35 Maple Street is a company based out of Sonoma, California that produces the Masterson’s line of Rye, Wheat, and Barley Canadian whiskeys. Bib & Tucker is the company’s first step into the bourbon business, and it’s a very interesting one.
In an interview with WhiskyCast’s Mark Gillespie, 35 Maple Street’s COO Richard Zeller stated the juice being purchased for this bourbon was an 8-year-old whiskey from Tennessee. Upon its release, however, the bottle states a 6-year age statement and doesn’t mention any state (more from that write up here). If this is Tennessee whiskey that is between 6 and 8 years old, then most likely it came from Jack Daniels, Prichard’s, or the George Dickel distillery. If the 70% corn mash bill cited on Caskers is correct, then given the 80%+ mash bills that Jack Daniels and George Dickel sport, then my best guess is Prichards…but again, thats just a guess, and probably an uneducated one at that.

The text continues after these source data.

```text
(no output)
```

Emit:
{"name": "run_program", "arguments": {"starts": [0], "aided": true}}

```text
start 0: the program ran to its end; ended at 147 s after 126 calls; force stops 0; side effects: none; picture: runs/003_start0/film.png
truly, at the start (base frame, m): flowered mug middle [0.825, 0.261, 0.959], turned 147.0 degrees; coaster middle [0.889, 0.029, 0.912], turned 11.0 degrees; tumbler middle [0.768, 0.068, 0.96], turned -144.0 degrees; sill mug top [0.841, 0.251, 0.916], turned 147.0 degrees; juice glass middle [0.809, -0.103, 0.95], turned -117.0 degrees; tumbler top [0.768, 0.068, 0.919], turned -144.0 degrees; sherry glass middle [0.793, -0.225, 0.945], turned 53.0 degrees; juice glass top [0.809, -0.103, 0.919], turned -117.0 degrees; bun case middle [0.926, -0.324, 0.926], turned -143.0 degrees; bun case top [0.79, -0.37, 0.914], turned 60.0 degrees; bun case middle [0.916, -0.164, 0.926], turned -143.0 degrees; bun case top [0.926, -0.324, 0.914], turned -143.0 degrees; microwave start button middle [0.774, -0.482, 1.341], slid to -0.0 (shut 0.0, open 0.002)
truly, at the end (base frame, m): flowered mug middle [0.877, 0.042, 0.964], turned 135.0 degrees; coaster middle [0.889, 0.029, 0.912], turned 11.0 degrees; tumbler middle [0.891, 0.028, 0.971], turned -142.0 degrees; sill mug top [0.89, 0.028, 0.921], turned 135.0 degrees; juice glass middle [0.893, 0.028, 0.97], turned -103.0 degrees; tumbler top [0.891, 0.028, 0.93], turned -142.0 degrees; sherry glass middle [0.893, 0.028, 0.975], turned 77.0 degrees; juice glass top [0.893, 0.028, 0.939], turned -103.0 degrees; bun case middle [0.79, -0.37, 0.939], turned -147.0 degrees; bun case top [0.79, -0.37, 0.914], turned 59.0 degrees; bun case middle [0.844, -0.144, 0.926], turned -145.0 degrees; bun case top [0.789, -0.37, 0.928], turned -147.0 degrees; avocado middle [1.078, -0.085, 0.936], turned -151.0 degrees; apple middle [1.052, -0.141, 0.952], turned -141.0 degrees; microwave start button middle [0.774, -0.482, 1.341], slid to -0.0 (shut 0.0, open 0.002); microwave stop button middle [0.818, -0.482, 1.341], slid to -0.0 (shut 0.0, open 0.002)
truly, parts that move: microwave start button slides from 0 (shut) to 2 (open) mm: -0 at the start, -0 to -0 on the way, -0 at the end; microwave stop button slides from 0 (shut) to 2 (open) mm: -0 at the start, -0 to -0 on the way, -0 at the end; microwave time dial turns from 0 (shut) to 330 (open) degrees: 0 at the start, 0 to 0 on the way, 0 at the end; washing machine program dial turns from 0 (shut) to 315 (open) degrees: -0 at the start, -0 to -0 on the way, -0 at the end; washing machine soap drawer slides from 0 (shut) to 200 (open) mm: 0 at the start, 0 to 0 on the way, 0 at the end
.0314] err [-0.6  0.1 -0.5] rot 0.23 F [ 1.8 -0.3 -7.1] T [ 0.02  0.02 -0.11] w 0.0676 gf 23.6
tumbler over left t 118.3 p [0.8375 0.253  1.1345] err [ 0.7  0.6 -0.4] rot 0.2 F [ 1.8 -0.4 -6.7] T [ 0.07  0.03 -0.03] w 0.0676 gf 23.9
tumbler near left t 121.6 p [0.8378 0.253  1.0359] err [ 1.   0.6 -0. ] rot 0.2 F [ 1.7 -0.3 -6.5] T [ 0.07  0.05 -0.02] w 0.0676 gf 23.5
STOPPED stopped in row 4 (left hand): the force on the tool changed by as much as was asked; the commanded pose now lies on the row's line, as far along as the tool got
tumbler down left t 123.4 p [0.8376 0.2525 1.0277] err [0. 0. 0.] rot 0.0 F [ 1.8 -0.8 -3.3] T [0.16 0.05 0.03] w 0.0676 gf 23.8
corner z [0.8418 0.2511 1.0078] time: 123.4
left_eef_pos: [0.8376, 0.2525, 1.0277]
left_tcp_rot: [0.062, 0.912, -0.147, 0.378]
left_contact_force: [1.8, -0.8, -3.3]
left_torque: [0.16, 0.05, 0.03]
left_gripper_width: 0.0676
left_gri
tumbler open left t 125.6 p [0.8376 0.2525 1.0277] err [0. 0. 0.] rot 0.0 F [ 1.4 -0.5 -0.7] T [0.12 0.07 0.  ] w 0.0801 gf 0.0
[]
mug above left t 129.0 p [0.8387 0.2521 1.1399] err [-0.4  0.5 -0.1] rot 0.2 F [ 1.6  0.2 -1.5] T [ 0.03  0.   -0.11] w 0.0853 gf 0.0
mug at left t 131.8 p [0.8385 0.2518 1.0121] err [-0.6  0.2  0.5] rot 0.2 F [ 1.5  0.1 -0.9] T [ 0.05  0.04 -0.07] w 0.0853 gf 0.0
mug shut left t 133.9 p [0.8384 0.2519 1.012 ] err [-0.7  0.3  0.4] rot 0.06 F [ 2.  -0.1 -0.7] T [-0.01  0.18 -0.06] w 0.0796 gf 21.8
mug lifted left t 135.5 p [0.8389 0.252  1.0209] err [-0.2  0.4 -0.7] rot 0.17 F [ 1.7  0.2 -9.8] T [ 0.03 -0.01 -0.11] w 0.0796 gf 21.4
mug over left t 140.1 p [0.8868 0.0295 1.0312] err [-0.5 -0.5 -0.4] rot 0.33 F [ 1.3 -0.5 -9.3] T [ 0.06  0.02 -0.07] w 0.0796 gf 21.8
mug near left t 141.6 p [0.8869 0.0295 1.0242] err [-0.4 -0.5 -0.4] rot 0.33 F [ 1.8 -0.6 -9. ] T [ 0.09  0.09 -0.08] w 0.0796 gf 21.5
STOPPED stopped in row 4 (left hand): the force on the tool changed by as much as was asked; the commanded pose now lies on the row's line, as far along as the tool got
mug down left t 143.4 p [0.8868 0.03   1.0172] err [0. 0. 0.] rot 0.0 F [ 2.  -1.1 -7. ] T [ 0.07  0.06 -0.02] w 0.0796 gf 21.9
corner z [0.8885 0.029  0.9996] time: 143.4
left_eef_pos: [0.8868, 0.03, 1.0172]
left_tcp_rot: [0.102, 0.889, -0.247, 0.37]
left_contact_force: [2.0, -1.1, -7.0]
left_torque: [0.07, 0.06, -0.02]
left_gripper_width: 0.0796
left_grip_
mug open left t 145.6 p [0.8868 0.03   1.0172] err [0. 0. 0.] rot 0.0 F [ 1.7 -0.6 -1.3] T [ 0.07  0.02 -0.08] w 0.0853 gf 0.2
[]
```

The other interesting thing about this bourbon is that it is aged in a #1 char barrel, the lightest of the traditional char levels. This makes for a surprisingly light but complex profile that is pretty unique in today’s market. Ok, I’m skipping ahead, onto the tasting.
Company: 35 Maple Street
Distillery: NDP (Undisclosed Tennessee distillery)
Location: Sonoma, California (bottled in Crestwood, KY)
Mashbill: 70% corn/26% rye/4% malted barley
Age: 6 years
ABV: 46% (92 proof)
Color: Light amber
Nose: If you’ve ever finished mowing your yard and thought “man, I wish I had a bourbon that smelled like this moment”, then this is for you. The aroma of cut grass is front and center on this one, with quite a bit of corn behind it and maybe some green apple floating around in there too.
Taste: This is where that #1 char is obvious. Given the 6-8 years in the barrel, there is a small amount of the classic oak and vanilla notes here and in their place is sweet corn, rye spice, and a real earthy quality that I can’t quite nail down. If you’ve ever had the Michter’s Toasted Barrel Finish release, think of what that toasted barrel did to the bourbon, then subtract the traditional aging from the equation and boom, Bib & Tucker.
Finish: So, at my favorite Indian restaurant in OKC they have a bowl of stuff by the door that you are supposed to eat on your way out (or in, who really knows) and per some sweet research that just happened by a buddy of mine, it looks like it’s made mostly of fennel and anise seeds. That information is important to know because that’s what the finish on this whiskey tastes like. I don’t really like that stuff in the bowl, and I don’t love that flavor at the end of my bourbon either.
Overall: I’ve said it before and I’ll say it again, this is an interesting bourbon. While it’s not my favorite bourbon on my shelf, it’s one I go to when I want something different, and for that I quite enjoy it. At near $50 it may be a tad pricey, but holy crap look at that bottle! I’m not being sarcastic, I think the bottle is awesome and I don’t care who knows it.